Planners have described the combined effect of the port, airport, bullet train, and expressway network as the emergence of a fourth major growth centre for the region, sometimes referred to as “Mumbai 4.0”.

How Palghar Compares to Mumbai’s Newly Opened Second Airport
Palghar would not be Mumbai’s first attempt to solve its capacity constraints. Navi Mumbai International Airport (NMI) opened its first phase on December 25, 2025. NMI’s first phase was built to handle 20 million passengers annually, with capacity expected to grow toward 90 million passengers across five construction phases.
Palghar’s target capacity of 90 million passengers would therefore roughly match Navi Mumbai’s ultimate design figure once both airports are fully built out, giving the Mumbai Metropolitan Region a combined theoretical capacity well beyond 200 million passengers a year across all three facilities.
Unlike Navi Mumbai, which was built on land in the Ulwe suburb of Raigad district, Palghar’s offshore design places it closer in engineering approach to Kansai and Hong Kong than to any existing Indian airport, since it requires large-scale marine reclamation rather than conventional land acquisition.

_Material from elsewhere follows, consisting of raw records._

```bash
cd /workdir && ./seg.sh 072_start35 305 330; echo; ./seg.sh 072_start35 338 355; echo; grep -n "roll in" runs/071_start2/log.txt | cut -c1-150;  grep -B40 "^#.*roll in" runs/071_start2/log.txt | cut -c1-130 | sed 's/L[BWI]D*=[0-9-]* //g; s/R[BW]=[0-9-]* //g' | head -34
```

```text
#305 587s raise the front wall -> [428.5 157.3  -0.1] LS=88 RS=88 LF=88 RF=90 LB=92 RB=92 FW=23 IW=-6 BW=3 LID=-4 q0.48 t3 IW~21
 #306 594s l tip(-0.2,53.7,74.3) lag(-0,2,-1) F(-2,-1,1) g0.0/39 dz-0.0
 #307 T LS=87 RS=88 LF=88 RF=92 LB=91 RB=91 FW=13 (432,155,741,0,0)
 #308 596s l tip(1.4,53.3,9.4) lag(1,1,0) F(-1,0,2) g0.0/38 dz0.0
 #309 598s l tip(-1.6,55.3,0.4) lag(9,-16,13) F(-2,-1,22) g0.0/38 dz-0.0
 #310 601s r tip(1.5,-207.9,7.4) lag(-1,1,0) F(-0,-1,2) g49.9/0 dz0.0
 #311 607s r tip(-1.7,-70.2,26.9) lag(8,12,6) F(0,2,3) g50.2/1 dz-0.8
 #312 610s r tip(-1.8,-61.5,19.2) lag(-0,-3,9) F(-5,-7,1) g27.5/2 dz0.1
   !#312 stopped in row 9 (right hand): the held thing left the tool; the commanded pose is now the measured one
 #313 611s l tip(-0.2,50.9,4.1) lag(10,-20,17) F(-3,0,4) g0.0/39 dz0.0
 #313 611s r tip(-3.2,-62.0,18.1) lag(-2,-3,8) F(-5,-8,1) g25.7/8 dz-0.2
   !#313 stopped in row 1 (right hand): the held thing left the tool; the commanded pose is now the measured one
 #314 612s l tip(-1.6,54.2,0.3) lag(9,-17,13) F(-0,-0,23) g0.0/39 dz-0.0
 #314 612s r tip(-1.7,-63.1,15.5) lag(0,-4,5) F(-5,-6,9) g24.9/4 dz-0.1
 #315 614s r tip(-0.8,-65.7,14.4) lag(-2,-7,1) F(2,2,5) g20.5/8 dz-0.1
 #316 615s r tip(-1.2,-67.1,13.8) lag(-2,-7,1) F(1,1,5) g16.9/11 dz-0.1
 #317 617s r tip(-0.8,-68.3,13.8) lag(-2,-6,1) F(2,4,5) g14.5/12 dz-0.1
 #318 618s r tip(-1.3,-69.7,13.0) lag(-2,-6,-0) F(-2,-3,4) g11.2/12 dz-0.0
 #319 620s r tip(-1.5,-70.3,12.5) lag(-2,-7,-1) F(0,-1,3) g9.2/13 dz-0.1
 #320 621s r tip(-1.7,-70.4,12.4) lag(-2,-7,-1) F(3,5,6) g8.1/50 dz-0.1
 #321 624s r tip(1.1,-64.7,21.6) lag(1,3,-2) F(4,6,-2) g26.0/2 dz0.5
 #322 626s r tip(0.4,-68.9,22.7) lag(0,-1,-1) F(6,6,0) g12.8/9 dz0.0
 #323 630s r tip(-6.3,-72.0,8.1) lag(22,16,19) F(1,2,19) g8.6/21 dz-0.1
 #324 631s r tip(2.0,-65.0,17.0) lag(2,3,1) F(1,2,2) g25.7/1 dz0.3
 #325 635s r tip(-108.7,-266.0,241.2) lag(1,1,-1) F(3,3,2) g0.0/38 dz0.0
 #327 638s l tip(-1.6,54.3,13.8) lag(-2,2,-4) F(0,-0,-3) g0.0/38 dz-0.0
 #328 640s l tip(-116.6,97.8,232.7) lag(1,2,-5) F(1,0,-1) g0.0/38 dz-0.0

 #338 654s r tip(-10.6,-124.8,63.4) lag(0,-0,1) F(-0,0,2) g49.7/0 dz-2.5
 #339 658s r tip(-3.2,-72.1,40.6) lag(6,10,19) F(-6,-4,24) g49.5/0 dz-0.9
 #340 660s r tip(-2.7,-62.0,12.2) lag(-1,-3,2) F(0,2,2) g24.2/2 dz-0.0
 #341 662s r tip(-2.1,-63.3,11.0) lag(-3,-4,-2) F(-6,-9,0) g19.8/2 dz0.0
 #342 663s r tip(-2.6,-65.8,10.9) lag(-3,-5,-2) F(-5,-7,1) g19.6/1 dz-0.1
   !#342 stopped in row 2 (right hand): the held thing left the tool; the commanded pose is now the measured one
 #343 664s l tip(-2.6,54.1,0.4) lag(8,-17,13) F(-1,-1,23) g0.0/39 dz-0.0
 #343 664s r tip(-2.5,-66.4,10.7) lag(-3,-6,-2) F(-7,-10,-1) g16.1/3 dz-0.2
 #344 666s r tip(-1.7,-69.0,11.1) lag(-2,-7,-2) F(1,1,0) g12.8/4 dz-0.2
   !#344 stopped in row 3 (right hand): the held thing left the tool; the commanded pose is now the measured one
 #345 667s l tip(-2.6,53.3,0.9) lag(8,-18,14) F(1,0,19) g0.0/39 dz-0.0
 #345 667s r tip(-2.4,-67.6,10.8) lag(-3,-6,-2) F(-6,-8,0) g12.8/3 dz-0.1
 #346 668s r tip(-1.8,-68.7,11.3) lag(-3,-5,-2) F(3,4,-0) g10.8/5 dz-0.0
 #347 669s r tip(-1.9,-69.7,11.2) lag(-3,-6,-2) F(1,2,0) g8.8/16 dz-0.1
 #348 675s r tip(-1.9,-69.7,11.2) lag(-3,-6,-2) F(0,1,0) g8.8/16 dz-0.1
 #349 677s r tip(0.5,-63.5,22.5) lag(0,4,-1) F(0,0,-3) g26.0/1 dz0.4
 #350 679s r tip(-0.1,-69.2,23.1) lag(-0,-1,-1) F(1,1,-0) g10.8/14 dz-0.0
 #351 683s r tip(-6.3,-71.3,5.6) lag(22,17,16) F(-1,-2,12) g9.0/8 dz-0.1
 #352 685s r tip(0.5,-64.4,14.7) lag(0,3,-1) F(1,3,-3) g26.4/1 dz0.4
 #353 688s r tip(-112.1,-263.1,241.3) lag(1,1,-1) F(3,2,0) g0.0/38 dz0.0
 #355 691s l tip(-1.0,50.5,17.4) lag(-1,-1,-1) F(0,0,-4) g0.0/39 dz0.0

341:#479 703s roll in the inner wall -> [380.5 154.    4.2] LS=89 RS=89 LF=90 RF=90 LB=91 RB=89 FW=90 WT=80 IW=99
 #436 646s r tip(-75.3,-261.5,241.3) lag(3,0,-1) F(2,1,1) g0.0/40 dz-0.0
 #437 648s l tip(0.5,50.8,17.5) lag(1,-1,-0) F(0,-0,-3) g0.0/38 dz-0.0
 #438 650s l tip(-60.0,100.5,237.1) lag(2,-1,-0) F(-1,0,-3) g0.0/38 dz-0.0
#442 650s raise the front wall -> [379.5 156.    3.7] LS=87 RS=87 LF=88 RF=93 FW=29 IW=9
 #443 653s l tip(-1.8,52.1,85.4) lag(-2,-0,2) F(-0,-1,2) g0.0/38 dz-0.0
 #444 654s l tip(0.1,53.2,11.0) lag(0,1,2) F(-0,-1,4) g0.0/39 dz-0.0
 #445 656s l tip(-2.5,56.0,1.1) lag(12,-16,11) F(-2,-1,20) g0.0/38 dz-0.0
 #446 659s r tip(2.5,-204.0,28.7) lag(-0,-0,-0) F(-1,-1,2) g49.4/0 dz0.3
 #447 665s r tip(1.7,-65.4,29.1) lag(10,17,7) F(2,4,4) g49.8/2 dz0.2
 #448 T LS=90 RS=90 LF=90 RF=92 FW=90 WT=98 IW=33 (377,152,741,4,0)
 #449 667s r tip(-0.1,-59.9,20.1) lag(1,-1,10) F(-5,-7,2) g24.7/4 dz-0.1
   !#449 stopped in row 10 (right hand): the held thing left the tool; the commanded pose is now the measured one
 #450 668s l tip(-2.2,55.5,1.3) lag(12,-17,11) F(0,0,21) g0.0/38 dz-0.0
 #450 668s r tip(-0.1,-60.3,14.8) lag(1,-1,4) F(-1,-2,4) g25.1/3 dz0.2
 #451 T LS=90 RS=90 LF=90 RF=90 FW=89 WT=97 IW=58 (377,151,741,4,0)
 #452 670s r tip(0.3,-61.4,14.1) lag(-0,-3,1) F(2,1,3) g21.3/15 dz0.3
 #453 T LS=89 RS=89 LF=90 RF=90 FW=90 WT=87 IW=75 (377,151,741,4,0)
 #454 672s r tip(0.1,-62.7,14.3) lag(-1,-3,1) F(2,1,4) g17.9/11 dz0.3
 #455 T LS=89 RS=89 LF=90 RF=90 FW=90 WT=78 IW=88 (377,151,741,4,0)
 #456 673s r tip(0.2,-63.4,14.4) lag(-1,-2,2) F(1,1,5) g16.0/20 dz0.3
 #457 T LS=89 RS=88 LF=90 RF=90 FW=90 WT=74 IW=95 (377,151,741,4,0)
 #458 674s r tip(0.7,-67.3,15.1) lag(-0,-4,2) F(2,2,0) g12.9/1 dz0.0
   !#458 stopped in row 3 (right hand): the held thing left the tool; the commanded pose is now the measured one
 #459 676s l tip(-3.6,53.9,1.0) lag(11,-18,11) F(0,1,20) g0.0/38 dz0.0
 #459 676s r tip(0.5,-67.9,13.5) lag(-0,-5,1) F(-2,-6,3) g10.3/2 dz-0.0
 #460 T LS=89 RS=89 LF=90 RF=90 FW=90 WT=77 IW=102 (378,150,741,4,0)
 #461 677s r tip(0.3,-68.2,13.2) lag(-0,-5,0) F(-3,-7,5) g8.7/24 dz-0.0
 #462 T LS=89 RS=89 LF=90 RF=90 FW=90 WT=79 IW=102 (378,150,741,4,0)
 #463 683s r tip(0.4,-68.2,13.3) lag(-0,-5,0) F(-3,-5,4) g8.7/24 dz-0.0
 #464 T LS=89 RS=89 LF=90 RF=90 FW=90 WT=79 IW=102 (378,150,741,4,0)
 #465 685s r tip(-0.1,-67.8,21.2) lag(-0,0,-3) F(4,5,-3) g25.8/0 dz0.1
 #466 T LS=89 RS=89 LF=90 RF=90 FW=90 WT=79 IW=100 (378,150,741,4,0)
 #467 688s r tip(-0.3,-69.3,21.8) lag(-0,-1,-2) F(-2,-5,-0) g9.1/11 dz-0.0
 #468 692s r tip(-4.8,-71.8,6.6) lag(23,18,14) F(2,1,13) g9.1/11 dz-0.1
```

Timeline And Next Steps for the Detailed Project Report
The project remains in an early planning stage. MADC must now complete the DPR, after which the proposal will require environmental clearances and further government approvals before construction tenders can be issued.
No construction start date or completion year had been formally confirmed as of early July 2026. Officials have linked the airport’s broader timeline to the development schedule of Vadhavan Port, which broke ground in August 2024 and is being built in phases through the next decade.